Family Law Blog

Examples of Constructive Fraud and How It Applies to the Property Division

A February 2025 opinion from the Houston Fourteenth Court of Appeals upheld a constructive fraud claim involving the husband’s large cash withdrawal and two payments he made to his mother after the wife moved out of the house.  The opinion also illustrates a common method of applying constructive fraud to the division of community property.

The trial court in Key v. Key, No. 14-23-00726-CV (Tex. App. – Houston [14th Dist.]  2/6/2025)(mem. op.) found that the husband had committed a fraud on the community estate in the amount of $171,308.50-which is the sum of a large cash withdrawal and the two checks paid by husband to his mother.  The trial court did not order the husband to pay any damages for that fraud.  Instead, the trial court treated that fraud amount as an illusory asset in the reconstituted community estate. In its just and right division of that illusory asset, the trial court awarded the wife the $50,000 that she had already received back from the husband’s s mother, while awarding the husband the remaining balance of $121,308.50.

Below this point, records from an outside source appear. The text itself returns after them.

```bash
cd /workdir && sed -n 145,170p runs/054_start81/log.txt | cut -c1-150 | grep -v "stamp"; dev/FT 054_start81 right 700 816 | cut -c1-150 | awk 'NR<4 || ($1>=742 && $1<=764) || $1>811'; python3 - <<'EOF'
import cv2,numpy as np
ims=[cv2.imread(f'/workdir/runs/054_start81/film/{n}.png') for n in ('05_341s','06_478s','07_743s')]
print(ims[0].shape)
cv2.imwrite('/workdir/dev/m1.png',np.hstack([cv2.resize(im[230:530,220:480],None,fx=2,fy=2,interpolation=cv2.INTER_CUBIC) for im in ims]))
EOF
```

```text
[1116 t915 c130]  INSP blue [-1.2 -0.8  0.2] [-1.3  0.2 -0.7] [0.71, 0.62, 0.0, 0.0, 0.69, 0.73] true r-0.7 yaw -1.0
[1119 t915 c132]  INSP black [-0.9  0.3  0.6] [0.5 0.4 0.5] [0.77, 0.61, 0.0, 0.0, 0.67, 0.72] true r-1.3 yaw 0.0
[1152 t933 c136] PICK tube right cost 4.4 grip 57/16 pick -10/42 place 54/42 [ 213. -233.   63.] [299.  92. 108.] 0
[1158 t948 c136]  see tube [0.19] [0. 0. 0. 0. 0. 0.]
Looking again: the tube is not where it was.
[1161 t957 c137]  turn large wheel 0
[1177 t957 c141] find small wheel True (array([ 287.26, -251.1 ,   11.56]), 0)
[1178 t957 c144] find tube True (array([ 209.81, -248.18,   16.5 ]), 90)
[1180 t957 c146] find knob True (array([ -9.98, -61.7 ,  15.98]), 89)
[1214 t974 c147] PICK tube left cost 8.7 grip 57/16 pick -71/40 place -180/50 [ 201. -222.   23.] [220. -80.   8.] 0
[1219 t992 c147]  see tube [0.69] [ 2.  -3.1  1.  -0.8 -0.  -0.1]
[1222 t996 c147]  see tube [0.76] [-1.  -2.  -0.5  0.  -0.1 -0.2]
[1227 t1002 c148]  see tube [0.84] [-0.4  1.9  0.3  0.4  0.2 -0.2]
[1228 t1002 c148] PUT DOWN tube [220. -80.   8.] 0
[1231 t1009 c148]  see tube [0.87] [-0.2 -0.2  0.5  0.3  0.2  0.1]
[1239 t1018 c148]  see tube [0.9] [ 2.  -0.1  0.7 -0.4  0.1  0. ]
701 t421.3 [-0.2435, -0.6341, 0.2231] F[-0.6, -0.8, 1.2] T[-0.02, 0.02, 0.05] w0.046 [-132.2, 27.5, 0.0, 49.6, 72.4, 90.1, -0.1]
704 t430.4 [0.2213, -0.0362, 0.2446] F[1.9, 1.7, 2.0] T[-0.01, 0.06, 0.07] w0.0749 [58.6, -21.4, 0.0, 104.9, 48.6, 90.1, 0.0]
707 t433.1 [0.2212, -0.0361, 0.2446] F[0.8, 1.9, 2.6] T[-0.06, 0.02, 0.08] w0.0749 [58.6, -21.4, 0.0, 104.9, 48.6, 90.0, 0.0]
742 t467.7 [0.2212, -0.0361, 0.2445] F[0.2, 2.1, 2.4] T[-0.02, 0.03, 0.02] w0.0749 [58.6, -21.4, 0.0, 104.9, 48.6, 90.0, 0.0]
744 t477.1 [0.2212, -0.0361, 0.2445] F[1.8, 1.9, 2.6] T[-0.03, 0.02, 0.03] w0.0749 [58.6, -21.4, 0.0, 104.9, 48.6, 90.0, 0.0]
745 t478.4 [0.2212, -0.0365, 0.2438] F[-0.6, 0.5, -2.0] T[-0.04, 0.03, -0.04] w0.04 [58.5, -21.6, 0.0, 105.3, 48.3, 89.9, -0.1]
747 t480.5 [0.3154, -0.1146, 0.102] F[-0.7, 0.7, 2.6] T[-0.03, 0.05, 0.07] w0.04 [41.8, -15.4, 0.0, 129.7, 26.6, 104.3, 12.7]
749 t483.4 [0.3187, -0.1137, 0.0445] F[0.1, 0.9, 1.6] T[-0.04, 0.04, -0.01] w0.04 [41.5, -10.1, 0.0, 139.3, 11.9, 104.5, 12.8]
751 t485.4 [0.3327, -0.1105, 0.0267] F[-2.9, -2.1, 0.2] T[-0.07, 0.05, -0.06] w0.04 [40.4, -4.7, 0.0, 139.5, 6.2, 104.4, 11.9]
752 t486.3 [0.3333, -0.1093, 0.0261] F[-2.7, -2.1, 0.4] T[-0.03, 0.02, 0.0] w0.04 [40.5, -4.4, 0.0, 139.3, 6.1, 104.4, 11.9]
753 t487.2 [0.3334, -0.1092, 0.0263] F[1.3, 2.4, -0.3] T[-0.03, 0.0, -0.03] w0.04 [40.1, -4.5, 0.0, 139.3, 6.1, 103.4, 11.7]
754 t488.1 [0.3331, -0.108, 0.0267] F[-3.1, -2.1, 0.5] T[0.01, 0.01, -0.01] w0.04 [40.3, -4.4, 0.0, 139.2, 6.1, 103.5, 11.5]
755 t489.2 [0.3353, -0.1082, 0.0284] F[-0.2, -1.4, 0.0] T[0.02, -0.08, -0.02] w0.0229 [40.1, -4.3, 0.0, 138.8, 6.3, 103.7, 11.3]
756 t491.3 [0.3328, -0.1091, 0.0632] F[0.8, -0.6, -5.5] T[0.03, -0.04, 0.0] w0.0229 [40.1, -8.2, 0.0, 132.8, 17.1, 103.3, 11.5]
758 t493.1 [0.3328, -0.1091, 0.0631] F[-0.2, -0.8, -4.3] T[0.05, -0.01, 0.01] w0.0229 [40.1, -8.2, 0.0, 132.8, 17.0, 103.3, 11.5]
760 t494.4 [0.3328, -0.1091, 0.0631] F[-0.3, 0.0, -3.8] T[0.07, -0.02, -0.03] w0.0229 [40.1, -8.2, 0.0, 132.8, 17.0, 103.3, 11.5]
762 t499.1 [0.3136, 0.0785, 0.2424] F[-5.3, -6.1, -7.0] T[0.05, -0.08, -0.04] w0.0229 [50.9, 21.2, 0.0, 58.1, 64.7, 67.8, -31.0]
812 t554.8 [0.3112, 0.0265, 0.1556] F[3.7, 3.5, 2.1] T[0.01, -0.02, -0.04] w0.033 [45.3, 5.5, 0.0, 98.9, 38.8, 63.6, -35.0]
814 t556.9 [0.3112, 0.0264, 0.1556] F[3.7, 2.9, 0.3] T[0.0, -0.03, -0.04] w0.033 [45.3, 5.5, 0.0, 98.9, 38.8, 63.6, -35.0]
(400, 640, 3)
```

The property division spreadsheet incorporated into the trial court’s ruling reconstituted the community estate by listing the $171,308.50 as an asset (even though it was spent or gone) and put that asset into the property division column of the spouse who committed the constructive fraud.  This would mathematically have the effect of awarding the wife more of a real, existing asset to equal-out the illusory asset awarded to the husband,

As to the constructive fraud the husband committed, the opinion in Key v. Key also states:

The trial court stated in both its decree and its findings of fact and conclusions of law that the fraud amount was being divided as part of Stephanie’s “waste claim”-and waste is simply another term for constructive fraud. See Boothe v. Boothe, 681 S.W.3d 916, 924 (Tex. App.-Houston [14th Dist.] 2023, no pet.) (“Waste, or constructive fraud, is one form of fraud on the community . . . .”).

Gregory argues next that the evidence is legally and factually insufficient to support the trial court‘s finding of fraud.

Fraud is presumed whenever one spouse disposes of the other spouse’s one-half interest in community property without that other spouse’s knowledge or consent. See Orzechowski v. Orzechowska, No. 14-20-00055-CV, 2021 WL 3202679, at *4 (Tex. App.-Houston [14th Dist.] July 29, 2021, no pet.) (mem. op.). This presumption can arise not only by evidence of specific transfers or gifts of community assets outside of the community, but also by evidence that community funds are unaccounted for by the spouse in control of those funds. Id. Once the presumption of fraud arises, the burden shifts to the disposing spouse to prove the fairness of the disposition. Id.

Here, Gregory admitted that he transferred community assets outside of the community. He wrote two checks to his mother, drawing on accounts that he jointly owned with Stephanie. And he wrote the checks independently, without Stephanie’s knowledge or consent, as she had already left the marital home. Those transfers gave rise to a presumption of fraud, which meant that Gregory assumed the burden of proving the fairness of their disposition.

The trial court was free to determine that Gregory did not satisfy that burden. Gregory admitted that he did not owe any debts to his mother. Gregory stated he made the withdrawals because Stephanie left without notice. When he came home from work, “half the house was gone, her cars [sic] was gone, she was gone.” Gregory continued, “So at this point, you know, I don’t know what’s going on.” The trial court could have reasonably concluded from this testimony that Gregory wrote the checks to his mother because he was concerned that Stephanie might otherwise deplete their joint accounts, just as she had left with their other property.

The cash withdrawal was also made from a joint account. Gregory testified that he spent this cash on “lawyer fees, bills, credit cards, [and] household items,” but he did not corroborate this testimony with any documentation. Absent corroborating evidence, the trial court was free to reject Gregory’s explanation. We therefore conclude that the evidence was legally and factually sufficient to support the trial court‘s finding of fraud. See Cantu v. Cantu, 556 S.W.3d 420, 431 (Tex. App.-Houston [14th Dist.] 2018, no pet.) (holding that the evidence was sufficient to support a finding that the husband had committed a fraud on the community by making cash gifts to his paramours, and recognizing that the trial court was not required to credit the husband’s bare testimony that the cash gifts were actually loans).